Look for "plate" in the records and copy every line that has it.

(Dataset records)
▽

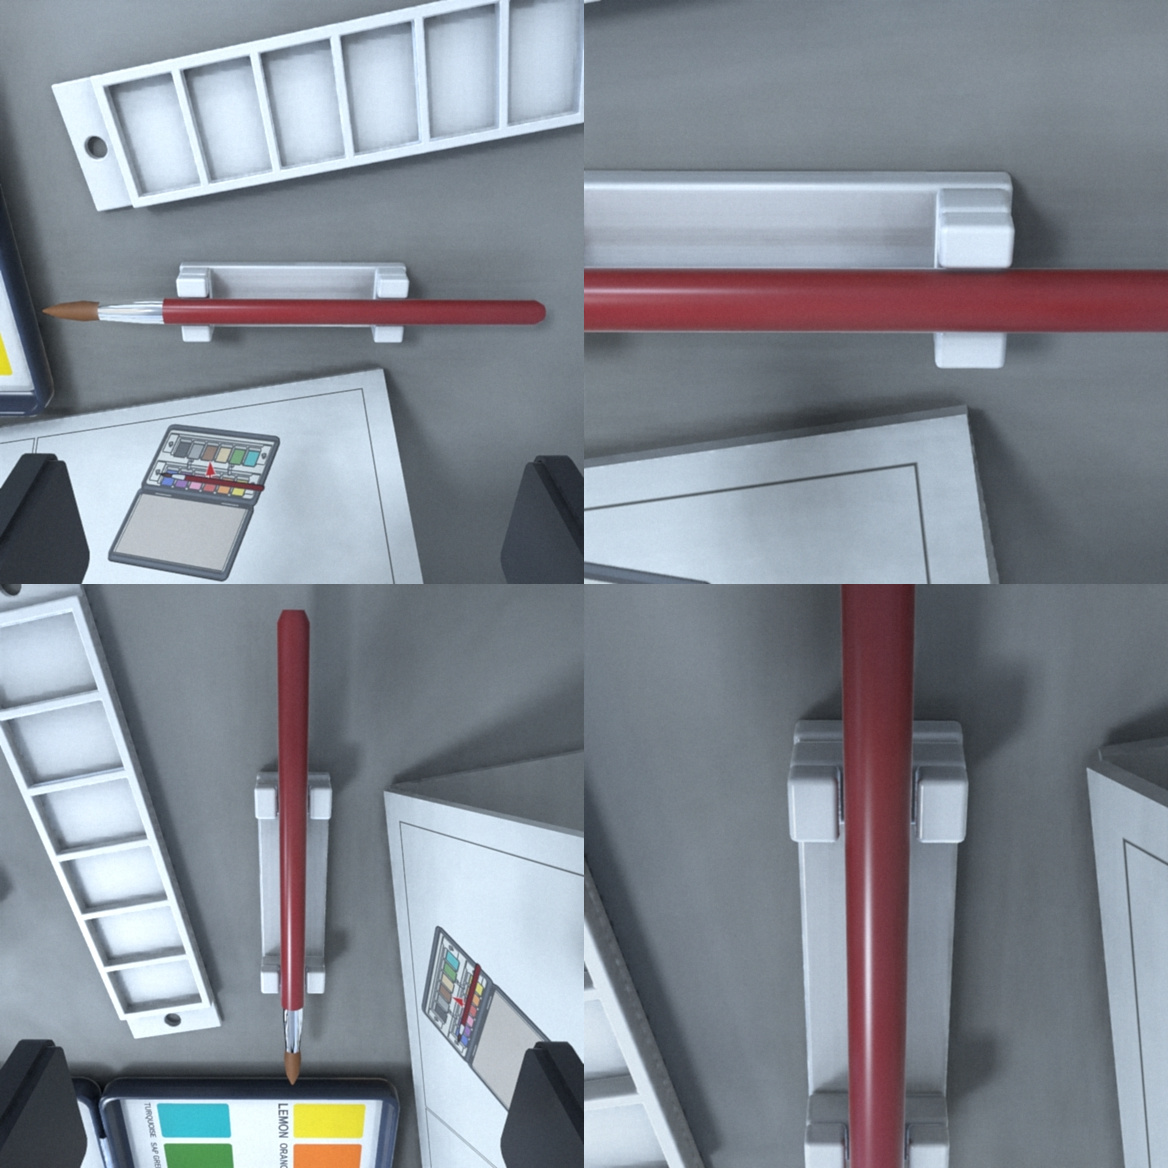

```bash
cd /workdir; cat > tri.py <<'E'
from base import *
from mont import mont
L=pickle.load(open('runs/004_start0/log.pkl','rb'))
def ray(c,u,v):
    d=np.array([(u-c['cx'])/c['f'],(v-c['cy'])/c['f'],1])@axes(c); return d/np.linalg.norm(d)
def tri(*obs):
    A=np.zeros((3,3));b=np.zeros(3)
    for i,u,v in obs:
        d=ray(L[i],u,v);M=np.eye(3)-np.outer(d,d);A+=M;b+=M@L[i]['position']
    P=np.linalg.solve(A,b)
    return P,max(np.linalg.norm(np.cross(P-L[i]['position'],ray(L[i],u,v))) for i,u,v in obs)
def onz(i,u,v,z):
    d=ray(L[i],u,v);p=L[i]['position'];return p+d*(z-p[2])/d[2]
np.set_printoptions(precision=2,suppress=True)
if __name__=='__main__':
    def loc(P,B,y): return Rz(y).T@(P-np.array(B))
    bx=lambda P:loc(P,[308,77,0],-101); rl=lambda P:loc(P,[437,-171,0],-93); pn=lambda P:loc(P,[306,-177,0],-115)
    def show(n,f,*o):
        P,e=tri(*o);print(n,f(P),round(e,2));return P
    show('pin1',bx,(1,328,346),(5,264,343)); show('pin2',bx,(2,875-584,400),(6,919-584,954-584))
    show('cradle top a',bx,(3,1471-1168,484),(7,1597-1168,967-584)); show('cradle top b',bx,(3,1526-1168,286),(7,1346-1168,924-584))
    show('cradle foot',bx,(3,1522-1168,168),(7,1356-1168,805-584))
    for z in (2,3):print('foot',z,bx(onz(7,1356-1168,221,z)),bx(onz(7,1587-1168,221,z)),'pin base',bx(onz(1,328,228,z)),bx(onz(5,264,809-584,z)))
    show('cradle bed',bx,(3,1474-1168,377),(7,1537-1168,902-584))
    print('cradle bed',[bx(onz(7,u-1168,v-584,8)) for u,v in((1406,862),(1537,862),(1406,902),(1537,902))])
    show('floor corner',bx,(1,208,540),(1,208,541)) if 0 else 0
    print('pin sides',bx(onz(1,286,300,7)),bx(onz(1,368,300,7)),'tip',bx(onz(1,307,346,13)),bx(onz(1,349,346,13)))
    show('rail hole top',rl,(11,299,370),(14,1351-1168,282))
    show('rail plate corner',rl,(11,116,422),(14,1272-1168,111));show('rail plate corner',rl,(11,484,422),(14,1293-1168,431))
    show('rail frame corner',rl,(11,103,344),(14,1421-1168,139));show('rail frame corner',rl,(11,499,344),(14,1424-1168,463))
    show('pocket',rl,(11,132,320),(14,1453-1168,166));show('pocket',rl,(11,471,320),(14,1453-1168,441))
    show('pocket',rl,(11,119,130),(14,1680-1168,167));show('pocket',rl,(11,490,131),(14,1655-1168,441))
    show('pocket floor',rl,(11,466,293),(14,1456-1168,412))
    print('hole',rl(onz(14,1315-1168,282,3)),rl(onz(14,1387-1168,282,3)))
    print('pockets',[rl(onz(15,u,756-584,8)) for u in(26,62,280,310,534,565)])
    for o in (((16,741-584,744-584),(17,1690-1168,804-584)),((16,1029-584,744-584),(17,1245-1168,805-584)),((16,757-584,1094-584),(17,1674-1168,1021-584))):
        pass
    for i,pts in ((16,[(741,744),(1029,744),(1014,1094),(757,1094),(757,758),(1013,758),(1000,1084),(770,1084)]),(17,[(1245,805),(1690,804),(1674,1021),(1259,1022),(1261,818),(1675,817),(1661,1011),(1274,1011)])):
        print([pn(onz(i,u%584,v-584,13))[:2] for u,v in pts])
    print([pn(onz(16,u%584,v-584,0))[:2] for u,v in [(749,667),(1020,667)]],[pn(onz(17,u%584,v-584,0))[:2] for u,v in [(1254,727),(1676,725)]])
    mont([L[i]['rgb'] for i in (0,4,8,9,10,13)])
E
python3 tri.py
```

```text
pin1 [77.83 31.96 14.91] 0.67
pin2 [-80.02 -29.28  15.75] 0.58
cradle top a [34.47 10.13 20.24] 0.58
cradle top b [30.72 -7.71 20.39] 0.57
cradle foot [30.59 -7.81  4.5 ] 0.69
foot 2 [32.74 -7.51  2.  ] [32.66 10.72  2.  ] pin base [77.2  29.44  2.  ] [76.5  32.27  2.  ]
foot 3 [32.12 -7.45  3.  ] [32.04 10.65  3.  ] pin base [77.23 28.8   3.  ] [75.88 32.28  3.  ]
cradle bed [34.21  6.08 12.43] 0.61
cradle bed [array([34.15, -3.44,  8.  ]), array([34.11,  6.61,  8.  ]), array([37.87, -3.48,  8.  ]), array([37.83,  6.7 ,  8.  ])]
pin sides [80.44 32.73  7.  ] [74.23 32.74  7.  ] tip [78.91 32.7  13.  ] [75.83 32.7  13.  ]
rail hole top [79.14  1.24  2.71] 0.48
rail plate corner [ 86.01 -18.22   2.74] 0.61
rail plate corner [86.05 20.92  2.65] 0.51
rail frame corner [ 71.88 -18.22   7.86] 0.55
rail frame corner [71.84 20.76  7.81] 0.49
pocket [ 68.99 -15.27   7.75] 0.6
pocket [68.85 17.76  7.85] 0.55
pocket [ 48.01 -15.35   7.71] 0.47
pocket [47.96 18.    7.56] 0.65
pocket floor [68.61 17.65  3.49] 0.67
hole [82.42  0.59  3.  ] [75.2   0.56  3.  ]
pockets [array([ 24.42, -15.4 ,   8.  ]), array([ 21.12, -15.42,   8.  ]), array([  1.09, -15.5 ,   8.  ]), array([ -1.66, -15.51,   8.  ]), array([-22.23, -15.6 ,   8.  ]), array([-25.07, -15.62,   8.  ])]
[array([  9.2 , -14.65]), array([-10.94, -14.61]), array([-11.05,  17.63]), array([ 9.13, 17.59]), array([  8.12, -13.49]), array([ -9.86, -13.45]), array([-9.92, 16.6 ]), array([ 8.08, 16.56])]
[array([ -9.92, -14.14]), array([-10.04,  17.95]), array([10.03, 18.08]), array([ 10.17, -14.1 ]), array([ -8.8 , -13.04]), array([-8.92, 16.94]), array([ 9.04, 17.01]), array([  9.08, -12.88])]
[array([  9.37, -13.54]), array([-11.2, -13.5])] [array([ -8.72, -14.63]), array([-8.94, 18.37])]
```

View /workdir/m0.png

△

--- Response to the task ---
    show('rail plate corner',rl,(11,116,422),(14,1272-1168,111));show('rail plate corner',rl,(11,484,422),(14,1293-1168,431))
rail plate corner [ 86.01 -18.22   2.74] 0.61
rail plate corner [86.05 20.92  2.65] 0.51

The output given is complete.